Everyone knows that the United States Government handles a great deal of big business. Medicaid, Medicare, defense contracting jobs. All of these and more get paid for with government money, which means they get paid for using taxpayer’s money. So, what happens when the funds for these projects are mishandled by the companies who are entrusted to handle them appropriately? How does the Government get its money back when it is stolen through fraud and misappropriation?
Under the False Claims Act, the government has the right to go after any monies defrauded from public programs by any persons or companies retained to carry out the business of those programs. Included in this act is the provision for the government to employee Qui Tam cases. Qui Tam has been a recognized concept since the 14th century and has been used by countries all around the world.
Qui Tam lawsuits are lawsuits in which a whistleblower may be awarded a sum of money in exchange for information that helps the government bring suit on those who are engaged in fraud. Since 1987, the federal government has recovered $39 billion dollars in cases that have been brought under the False Claims Act, according to the US Department of Justice. Qui Tam cases have increased in volume since 1986, the year the False Claims Act was amended to its current form. In the last ten years, this escalation increase has accelerated, bringing the number of Qui Tam cases to approximately 7,200.

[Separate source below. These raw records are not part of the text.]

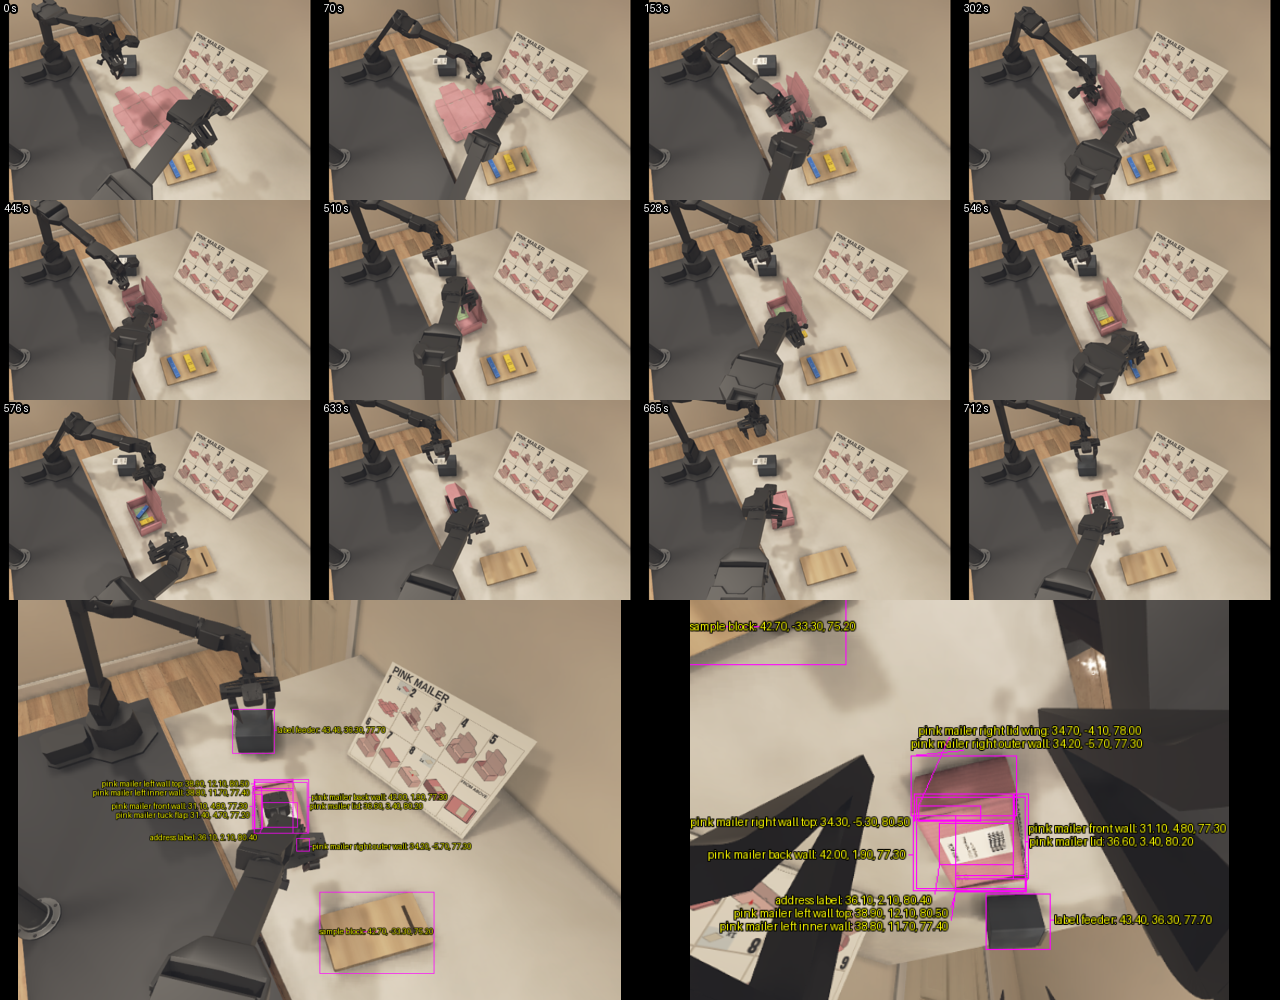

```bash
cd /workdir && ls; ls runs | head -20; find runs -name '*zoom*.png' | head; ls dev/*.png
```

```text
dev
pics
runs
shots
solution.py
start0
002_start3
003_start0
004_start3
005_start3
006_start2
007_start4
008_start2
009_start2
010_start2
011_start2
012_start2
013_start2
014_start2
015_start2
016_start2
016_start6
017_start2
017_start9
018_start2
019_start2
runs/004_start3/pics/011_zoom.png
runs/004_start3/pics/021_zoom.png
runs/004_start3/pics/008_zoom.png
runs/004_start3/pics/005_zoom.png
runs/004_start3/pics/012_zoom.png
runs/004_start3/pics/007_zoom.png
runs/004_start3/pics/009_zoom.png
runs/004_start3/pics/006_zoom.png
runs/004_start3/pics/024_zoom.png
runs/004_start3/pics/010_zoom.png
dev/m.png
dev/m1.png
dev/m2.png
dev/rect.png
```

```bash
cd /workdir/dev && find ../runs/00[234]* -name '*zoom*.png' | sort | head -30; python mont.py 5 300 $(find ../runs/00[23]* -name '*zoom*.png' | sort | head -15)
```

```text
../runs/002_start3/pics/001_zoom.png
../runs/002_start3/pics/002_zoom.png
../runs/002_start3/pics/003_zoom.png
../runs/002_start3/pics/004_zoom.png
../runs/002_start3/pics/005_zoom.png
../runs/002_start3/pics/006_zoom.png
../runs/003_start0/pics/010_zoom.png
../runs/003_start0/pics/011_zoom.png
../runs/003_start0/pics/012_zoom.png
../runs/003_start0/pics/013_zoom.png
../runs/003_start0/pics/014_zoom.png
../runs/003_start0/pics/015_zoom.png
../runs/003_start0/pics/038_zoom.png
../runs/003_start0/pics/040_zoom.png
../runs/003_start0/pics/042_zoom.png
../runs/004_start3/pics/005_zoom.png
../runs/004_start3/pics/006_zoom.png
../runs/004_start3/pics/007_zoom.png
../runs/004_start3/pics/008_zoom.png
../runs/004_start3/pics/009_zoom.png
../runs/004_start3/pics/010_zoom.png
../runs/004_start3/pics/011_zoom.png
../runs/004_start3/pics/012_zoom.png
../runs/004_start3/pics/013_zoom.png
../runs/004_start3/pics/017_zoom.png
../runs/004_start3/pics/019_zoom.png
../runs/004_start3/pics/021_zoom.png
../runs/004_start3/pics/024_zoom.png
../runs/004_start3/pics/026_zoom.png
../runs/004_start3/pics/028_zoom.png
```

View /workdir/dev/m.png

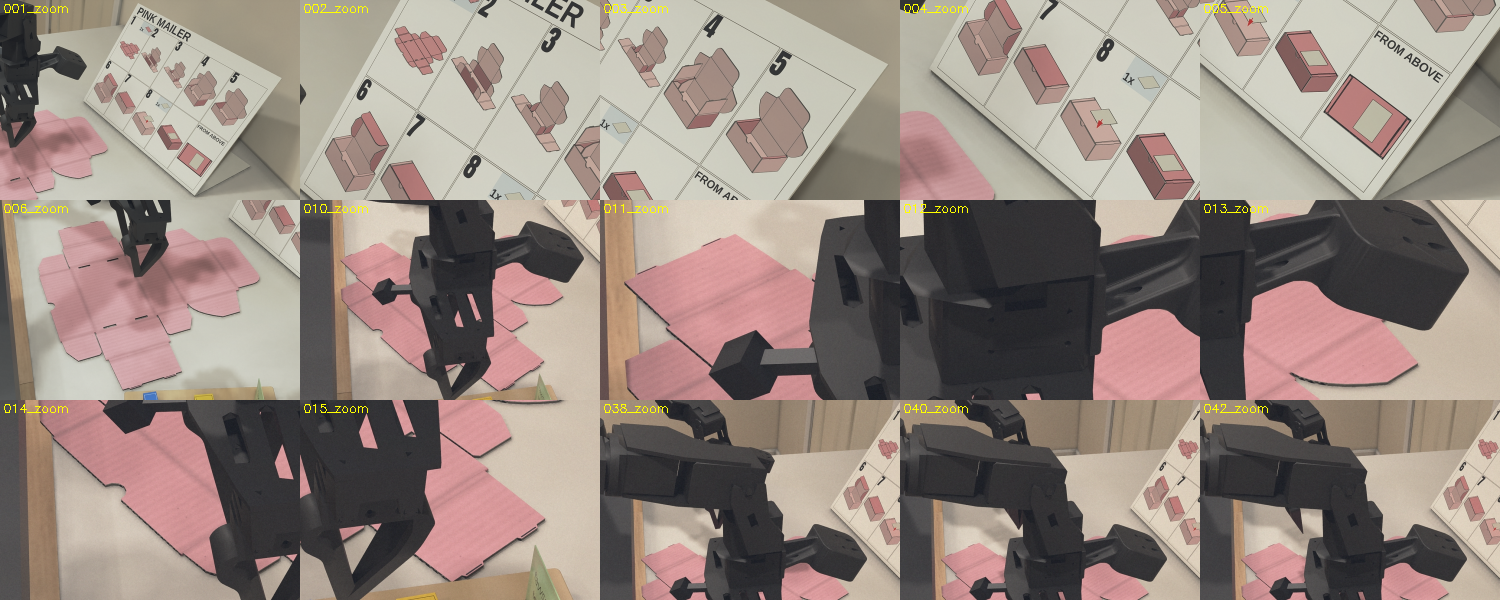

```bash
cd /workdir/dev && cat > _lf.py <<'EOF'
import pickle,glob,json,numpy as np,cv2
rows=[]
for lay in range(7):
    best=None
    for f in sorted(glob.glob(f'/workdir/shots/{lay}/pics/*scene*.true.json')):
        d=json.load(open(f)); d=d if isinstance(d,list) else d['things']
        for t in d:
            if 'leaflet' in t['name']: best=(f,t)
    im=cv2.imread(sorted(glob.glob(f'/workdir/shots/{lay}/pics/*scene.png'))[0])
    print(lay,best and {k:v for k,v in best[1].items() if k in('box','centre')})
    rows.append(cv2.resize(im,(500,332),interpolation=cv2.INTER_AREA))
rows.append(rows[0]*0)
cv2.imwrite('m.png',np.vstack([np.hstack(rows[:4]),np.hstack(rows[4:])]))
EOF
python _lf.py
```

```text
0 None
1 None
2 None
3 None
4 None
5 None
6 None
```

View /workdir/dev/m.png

The whistleblowers, also referred to as relators, is typically entitled to a reward of between 25 to 30 percent of the recovery in a case. The actual amount of the reward to the relator depends on many factors, including the detail and quality of the whistleblower lawyer retain on the case. Whistleblower law firms that specialize in these types of cases usually are very well educated regarding the specifics of what goes into a qui tam lawsuit procedure. They do everything they can to aid a whistleblower in their sometimes dangerous position.
Qui tam lawsuits are very rarely cut and dried for a relator. Of those who have witnessed wrongdoing and reported it, 22% of them experienced some sort of retaliation. Many people know about wrongdoing but choose not to report it because of this very issue. Fearing retaliation of some kind has led many to turn a blind eye. Of those who have kept wrongdoing to themselves, 45% of them listed fear of retaliation as their main reason for keep ing quiet.
In our modern world, the government controls a great deal of our money. On our behalf, the government hires contractors, vendors, and many other types of companies to carry out the business of various projects. Sadly, corruption and fraud is more common than you might think. Thanks to the False Claims Act and the use of qui tam lawsuits, much of that lost money can be recovered, and if you have information that aids in the prosecution of those involved, you are entitled to a financial reward for your time and trouble.